My big concern is the polling process: I could write some logic that does:
while (true)
{
System.Threading.Thread.Sleep(1000);
isConnected = NetworkInterface.GetIsNetworkAvailable();
if (isConnected)
notifyIcon.Icon = "ConnectedIcon.ico";
else
notifyIcon.Icon = "DisconnectedIcon.ico";
}
but I've seen a couple of articles that tell me to stay away from Sleep(1000). I can't seem to find those articles since I didn't bookmark them. I'm just curious to know why that isn't a good idea for polling in a thread.
Upvotes: 5
Views: 585
Reputation: 1807
You can register an Event on NetworkChange
so you are being notified when the status changes:
NetworkChange.NetworkAvailabilityChanged += new NetworkAvailabilityChangedEventHandler(NetworkChange_NetworkAvailabilityChanged);
void NetworkChange_NetworkAvailabilityChanged(object sender, NetworkAvailabilityEventArgs e)
{
if (e.IsAvailable) {
Console.WriteLine("Network Available");
} else {
Console.WriteLine("Network Unavailable");
}
}
Upvotes: 4
Reputation: 19031
Polling isn't always evil, but it's best avoided if possible. If I run your application that's polling once per second, that means that once per second your program is getting scheduled to do work on a CPU core that is 99.9999% going to be a no-op. On a desktop that's not too terrible, but imagine a laptop. CPUs there try run in very low power modes whenever possible, so additional CPU work means less battery life!
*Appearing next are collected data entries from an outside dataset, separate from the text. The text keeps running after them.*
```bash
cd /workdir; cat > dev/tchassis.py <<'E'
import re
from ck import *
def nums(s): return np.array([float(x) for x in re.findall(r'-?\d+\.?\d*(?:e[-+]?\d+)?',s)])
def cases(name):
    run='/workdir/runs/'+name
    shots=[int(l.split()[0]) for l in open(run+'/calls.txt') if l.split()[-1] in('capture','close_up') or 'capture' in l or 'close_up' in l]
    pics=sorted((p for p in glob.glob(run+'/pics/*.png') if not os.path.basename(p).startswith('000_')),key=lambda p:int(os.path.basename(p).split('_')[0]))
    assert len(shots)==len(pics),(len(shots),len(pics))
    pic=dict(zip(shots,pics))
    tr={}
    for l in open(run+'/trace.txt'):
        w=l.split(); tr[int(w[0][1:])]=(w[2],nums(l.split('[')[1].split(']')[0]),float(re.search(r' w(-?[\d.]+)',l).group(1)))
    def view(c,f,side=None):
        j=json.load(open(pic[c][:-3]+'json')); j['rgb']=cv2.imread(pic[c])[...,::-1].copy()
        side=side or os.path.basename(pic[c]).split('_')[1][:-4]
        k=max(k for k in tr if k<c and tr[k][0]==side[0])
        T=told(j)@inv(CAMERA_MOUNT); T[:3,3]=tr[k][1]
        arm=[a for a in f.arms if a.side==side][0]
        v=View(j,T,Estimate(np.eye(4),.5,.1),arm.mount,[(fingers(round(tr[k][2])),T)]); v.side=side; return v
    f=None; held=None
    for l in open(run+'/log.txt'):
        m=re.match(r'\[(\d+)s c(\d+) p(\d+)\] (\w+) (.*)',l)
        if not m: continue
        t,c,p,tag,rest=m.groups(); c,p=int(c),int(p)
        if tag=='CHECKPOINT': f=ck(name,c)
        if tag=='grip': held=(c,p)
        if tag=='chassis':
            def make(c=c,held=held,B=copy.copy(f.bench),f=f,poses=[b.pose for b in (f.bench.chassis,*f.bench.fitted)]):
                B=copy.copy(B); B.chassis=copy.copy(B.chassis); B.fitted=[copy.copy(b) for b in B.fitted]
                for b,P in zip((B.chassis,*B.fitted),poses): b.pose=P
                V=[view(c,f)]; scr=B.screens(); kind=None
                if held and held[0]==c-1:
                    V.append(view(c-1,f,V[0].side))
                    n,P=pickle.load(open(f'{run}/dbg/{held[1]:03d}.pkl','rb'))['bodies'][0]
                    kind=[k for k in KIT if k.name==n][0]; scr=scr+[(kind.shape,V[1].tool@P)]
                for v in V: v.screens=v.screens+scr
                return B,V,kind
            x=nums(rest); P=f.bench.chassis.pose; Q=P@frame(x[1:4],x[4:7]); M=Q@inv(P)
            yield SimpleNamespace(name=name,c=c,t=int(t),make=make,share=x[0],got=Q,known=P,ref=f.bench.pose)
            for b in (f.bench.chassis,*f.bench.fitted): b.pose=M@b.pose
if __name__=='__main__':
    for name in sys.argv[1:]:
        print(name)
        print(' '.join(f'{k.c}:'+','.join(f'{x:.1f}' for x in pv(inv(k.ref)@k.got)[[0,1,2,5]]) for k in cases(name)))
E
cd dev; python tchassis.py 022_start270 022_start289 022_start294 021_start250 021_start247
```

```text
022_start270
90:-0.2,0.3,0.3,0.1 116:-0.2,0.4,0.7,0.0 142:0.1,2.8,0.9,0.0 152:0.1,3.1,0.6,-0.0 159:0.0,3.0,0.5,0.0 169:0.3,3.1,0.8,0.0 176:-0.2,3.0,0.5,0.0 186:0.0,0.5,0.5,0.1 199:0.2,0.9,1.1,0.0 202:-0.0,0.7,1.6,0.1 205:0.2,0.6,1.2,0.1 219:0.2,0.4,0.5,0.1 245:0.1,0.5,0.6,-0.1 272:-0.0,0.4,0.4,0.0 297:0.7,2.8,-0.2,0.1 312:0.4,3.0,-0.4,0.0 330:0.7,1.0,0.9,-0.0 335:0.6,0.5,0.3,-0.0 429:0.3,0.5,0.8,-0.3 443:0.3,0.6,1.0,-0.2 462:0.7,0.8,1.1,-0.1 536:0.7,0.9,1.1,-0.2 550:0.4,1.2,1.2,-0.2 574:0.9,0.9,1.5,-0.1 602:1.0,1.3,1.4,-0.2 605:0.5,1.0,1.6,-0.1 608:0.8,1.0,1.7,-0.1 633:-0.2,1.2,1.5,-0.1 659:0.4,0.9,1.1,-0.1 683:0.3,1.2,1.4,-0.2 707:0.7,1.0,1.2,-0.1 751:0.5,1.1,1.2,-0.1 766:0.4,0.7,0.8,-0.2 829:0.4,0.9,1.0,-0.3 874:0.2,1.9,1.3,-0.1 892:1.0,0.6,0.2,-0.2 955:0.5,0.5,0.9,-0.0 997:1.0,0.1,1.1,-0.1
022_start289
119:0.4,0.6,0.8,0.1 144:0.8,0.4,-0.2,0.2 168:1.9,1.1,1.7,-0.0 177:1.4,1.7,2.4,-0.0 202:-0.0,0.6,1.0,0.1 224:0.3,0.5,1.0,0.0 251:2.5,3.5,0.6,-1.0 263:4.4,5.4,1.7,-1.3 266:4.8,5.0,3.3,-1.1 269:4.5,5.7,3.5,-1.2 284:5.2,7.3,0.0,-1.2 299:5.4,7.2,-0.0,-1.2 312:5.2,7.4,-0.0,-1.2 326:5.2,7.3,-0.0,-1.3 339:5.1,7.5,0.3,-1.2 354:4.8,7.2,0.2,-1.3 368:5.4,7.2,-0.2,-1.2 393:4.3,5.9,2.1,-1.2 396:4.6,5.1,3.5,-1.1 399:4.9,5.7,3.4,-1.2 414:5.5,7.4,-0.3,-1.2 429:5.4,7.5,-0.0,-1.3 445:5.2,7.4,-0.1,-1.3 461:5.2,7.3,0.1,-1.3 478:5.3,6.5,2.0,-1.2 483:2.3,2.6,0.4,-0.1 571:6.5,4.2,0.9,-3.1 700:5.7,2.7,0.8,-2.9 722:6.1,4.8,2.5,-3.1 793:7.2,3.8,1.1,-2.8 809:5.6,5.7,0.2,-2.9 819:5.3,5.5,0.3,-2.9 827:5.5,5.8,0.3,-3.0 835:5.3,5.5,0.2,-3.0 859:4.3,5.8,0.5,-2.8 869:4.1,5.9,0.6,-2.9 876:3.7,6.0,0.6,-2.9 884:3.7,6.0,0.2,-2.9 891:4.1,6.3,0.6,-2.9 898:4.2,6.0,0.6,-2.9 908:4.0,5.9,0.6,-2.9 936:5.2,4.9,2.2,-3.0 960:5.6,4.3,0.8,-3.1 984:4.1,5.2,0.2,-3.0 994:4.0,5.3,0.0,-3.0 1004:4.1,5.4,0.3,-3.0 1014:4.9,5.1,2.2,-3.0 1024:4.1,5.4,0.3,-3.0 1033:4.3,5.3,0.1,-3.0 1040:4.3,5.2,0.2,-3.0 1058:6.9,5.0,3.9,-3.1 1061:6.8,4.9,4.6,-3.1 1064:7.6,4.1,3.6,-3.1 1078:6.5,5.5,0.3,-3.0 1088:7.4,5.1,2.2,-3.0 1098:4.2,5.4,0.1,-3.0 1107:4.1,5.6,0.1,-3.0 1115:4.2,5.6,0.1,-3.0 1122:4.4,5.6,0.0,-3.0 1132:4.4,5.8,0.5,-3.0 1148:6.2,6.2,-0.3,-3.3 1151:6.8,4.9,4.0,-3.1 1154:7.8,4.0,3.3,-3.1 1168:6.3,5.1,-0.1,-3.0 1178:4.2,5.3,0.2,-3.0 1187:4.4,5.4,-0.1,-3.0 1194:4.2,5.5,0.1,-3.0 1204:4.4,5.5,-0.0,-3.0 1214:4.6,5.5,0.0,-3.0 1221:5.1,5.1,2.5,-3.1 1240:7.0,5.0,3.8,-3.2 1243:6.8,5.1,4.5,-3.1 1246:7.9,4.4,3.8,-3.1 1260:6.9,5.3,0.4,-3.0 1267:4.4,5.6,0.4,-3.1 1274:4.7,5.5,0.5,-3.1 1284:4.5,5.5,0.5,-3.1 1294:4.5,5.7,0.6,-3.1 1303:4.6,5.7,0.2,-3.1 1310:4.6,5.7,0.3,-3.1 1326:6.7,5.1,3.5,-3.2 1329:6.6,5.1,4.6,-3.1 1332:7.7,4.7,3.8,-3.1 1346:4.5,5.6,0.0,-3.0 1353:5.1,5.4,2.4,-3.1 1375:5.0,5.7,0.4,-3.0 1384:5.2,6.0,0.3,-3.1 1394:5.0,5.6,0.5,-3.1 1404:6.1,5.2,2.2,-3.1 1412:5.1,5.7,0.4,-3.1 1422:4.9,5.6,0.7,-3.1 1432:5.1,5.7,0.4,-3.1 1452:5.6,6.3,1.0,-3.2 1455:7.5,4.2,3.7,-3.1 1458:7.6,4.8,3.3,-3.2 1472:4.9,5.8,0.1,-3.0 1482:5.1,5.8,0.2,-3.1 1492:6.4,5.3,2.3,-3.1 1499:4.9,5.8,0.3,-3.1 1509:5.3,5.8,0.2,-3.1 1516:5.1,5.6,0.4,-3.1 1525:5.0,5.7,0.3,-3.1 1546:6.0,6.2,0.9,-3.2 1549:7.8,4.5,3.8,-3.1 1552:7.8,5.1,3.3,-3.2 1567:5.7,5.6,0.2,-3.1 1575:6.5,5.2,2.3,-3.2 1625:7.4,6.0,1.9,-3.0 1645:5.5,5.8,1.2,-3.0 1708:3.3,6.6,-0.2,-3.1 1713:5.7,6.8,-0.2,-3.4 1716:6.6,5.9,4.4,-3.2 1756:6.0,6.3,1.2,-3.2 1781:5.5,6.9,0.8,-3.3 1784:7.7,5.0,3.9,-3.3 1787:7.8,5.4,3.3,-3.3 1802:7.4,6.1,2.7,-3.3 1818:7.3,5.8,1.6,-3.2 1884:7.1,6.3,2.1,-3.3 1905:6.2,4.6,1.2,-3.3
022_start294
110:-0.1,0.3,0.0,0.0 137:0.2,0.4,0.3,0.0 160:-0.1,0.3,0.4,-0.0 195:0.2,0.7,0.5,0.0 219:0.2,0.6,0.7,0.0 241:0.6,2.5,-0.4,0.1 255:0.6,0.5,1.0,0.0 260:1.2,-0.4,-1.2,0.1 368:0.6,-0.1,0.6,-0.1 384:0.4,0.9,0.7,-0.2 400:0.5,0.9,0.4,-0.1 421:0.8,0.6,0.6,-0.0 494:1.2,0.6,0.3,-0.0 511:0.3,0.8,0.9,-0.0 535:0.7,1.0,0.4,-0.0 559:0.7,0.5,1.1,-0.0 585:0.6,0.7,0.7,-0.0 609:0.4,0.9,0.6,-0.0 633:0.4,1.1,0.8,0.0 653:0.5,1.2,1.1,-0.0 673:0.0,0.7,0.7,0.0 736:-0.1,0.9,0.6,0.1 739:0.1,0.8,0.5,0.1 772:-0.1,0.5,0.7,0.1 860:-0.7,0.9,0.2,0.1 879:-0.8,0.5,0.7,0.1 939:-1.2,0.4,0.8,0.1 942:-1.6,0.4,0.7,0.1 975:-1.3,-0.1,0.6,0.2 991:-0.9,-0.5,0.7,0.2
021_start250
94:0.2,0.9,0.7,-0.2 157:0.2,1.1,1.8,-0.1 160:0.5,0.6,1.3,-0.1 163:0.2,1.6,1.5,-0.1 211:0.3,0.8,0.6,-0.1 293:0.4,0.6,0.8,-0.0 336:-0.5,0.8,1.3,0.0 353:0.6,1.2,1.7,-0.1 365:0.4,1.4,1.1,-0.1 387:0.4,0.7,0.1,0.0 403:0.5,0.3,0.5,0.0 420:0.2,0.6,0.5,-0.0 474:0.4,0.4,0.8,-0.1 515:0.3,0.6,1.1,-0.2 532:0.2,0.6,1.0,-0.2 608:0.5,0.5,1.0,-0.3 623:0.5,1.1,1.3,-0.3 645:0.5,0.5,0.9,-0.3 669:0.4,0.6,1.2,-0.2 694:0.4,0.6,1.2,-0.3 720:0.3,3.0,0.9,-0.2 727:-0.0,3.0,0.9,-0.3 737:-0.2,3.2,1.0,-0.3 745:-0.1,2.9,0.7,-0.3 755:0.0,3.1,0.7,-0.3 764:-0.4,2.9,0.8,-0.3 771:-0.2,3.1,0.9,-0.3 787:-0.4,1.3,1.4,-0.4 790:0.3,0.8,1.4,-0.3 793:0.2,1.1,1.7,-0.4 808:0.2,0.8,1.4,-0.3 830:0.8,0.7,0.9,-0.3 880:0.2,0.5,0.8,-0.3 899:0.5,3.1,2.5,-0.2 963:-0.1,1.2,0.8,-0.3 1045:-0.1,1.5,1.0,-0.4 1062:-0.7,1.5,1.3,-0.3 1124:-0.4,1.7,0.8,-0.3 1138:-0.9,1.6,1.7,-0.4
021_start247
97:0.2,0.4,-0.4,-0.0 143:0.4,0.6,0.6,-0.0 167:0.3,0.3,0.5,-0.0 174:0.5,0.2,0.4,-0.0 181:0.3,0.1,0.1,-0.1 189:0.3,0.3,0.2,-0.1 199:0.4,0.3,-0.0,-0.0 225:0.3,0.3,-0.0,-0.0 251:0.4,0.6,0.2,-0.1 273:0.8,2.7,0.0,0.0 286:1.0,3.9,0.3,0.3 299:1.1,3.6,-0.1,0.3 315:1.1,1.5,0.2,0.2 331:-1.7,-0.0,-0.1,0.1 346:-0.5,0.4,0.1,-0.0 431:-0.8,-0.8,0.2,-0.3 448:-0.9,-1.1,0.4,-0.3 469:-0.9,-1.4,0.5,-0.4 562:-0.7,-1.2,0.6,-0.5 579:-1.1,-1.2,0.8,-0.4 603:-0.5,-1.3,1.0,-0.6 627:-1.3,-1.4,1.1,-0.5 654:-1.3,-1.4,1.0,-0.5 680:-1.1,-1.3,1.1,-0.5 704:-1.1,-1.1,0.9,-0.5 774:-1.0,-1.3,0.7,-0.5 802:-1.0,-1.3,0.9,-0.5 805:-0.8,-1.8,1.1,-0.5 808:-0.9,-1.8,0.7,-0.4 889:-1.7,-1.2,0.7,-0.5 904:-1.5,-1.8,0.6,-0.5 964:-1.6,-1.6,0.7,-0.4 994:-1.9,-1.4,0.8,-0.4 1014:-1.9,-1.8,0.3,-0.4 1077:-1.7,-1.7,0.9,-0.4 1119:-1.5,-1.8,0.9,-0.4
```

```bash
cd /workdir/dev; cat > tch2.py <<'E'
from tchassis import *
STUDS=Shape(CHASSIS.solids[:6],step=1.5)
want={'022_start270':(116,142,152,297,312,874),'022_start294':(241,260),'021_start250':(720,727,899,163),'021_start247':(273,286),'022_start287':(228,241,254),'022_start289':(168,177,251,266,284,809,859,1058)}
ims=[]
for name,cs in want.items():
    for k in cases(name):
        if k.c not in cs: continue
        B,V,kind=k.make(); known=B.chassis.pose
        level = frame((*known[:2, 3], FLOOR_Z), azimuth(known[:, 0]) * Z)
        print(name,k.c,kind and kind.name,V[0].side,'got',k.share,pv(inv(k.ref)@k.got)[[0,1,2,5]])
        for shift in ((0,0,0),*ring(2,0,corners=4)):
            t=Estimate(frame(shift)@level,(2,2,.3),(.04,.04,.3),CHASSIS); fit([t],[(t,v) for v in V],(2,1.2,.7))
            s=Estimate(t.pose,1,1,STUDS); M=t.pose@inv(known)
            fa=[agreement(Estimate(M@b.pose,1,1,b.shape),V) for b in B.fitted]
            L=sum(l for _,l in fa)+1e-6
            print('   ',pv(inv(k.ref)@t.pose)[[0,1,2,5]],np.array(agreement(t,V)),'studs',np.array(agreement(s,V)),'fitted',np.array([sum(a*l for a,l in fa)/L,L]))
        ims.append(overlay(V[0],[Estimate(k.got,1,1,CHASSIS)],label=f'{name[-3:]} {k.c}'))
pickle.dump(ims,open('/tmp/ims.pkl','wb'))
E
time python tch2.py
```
This is the reason why many mobile platforms (iOS, Windows Phone 7, etc) ban arbitrary background threads because they know people will abuse them.
In your case, there's an easier way: just use System.Net.NetworkInformation.NetworkChange
which provides events for when the network connectivity changes. No polling required!
Upvotes: 0
Reputation: 1070
In you situation its totally fine to use the Sleep method.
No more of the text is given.